One of the more intriguing diets that is getting a lot of attention is the Paleolithic or Paleo diet, often called the “Caveman Diet.” This diet has been around a long time but lately has garnered more publicity as people seek to try alternative diets for weight loss and health.
The main theme of the diet is to eat foods that cavemen ate way back in the Paleolithic era, including different kinds of meat, fish, nuts, seeds, fungi, vegetables, berries and other fruits. If you were going to eat meats that cavemen ate you would actually be eating wild game, but most people do not have access to wild game so that would limit the number of people who are eating a true Paleo Diet to a small number. Proponents of the diet recommend eating grass- fed meat in place of wild game. Organ meats are also included in the diet.
What is not included in this diet are grains, potatoes, legumes, dairy products, processed oils or refined sugars.

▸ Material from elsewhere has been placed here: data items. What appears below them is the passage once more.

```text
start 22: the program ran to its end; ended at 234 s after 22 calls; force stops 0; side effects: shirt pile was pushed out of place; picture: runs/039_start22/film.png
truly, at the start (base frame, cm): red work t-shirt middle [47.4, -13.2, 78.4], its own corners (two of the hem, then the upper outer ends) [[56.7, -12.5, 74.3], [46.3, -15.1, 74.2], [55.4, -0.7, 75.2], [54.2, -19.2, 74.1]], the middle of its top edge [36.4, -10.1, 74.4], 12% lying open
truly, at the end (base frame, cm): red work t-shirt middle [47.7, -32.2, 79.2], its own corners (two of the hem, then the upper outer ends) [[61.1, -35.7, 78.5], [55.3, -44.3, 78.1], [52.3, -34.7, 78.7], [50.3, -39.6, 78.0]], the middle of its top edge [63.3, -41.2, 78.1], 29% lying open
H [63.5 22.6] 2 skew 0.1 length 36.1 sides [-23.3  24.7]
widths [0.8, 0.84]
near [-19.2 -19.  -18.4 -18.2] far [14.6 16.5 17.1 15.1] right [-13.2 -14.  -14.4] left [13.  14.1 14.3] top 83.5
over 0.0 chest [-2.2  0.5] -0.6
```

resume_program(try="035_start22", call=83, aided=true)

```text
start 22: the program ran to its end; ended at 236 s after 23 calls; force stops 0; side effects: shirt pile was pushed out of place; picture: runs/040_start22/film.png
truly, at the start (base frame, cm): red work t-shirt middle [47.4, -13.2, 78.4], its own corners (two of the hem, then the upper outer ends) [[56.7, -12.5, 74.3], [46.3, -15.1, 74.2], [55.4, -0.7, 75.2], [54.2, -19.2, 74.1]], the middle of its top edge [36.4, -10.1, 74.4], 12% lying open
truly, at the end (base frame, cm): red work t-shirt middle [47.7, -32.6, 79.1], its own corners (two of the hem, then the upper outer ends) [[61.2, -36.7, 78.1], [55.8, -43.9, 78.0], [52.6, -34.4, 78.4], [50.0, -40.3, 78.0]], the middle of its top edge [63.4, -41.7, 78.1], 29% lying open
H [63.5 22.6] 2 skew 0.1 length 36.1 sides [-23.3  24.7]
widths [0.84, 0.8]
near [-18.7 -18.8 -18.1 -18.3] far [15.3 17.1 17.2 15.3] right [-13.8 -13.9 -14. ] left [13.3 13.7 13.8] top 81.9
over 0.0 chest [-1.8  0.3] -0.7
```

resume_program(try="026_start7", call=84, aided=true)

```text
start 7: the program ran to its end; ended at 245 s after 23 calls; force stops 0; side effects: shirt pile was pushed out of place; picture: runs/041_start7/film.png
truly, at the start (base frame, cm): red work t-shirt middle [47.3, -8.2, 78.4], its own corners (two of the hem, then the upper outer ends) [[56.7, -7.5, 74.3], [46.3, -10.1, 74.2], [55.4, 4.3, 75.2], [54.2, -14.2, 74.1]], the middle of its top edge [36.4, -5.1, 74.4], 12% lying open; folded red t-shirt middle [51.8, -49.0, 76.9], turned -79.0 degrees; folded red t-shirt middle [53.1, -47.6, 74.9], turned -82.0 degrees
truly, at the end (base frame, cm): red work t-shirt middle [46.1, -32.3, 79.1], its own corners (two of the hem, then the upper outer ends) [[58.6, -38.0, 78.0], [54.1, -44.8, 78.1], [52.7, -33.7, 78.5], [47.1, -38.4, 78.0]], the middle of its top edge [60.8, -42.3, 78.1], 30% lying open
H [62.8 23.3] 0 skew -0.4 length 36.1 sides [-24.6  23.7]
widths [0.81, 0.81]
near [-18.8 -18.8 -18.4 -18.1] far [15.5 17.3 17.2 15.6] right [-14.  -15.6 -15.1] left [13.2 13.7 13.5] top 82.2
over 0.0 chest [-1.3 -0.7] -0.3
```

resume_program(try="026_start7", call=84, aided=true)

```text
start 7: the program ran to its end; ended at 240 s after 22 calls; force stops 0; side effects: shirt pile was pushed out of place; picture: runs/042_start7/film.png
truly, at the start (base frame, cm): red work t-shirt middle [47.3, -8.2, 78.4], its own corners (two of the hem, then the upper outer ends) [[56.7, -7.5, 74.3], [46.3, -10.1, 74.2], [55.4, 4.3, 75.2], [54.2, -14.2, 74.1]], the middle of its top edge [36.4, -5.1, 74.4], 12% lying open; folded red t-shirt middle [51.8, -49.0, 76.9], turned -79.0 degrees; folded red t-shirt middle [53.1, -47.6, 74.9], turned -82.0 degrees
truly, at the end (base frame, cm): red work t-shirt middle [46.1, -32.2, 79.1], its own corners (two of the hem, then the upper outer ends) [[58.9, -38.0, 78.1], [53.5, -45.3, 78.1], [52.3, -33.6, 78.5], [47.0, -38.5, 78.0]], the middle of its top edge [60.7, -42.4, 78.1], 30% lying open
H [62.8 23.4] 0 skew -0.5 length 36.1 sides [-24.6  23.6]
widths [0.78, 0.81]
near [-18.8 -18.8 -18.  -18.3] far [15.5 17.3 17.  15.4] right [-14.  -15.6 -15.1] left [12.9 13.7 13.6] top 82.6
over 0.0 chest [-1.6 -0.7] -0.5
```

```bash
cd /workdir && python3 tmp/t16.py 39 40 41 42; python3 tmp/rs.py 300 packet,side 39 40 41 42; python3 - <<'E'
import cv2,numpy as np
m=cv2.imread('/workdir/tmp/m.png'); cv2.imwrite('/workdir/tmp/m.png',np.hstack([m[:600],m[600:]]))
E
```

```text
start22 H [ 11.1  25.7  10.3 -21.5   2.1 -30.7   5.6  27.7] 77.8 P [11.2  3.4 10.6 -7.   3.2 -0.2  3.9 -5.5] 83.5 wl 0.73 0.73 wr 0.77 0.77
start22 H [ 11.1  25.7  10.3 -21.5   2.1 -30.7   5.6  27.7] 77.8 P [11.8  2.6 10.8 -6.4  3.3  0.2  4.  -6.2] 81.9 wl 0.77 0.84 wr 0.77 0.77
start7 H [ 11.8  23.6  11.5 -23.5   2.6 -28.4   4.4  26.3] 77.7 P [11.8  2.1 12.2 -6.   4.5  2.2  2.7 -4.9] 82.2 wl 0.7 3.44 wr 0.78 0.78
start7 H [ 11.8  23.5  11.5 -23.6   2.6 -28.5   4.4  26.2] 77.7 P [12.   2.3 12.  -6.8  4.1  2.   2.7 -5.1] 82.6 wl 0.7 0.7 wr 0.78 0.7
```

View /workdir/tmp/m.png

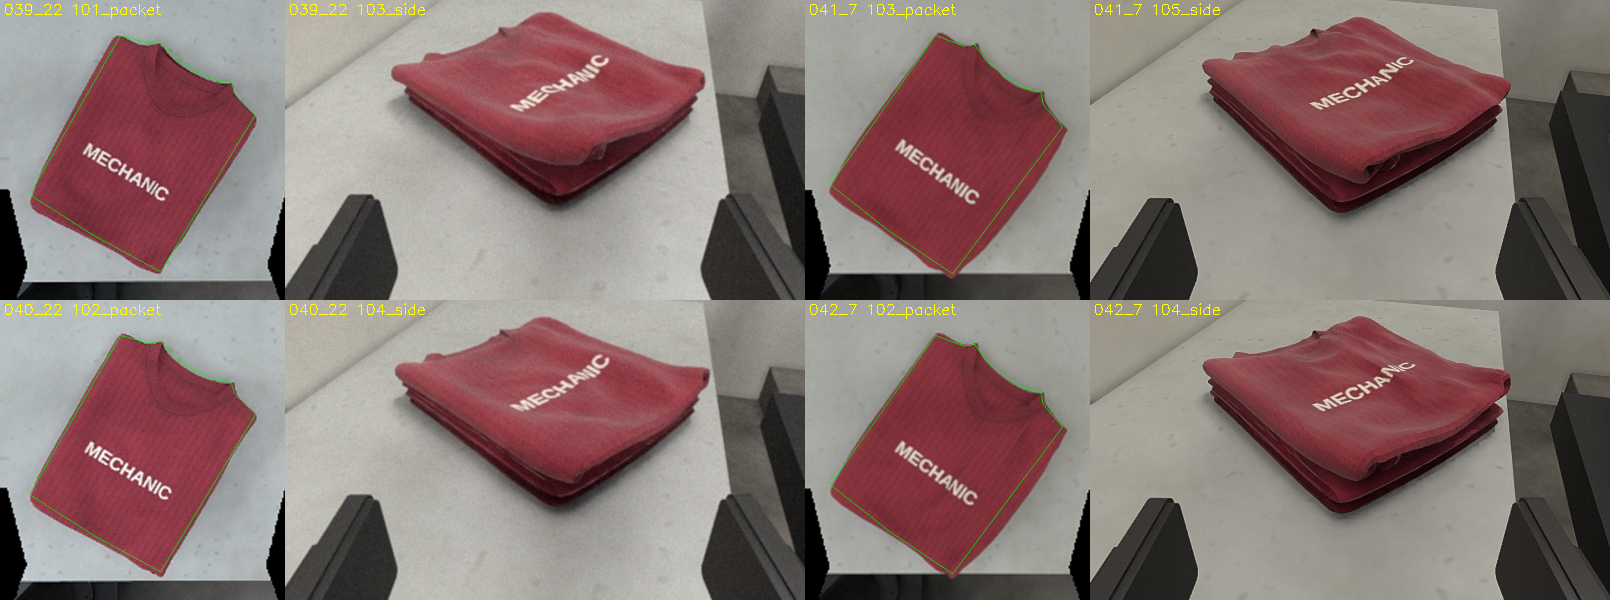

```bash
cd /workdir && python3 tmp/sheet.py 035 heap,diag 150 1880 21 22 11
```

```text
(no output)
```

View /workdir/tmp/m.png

Critics of the diet say the diet is too restrictive and does not include grains, legumes, or dairy products. They say it is unrealistic to eat a true diet that cavemen ate and there is no evidence that this kind of diet was beneficial to cavemen but was instead practiced out of necessity.
Proponents of the diet counter these claims, noting that there are health issues for people consuming dairy products and grains, including high cholesterol, gluten intolerance, diabetes, and countless other heath problems. They state that getting rid of grains and processed foods are key to a healthier lifestyle with less health problems.
The Paleo Diet started to get a following in the 1970’s when Walter Voegtlin, a gastroenterologist, started promoting the diet. He claimed that humans are carnivores and their diet should mostly consist of meats and fats.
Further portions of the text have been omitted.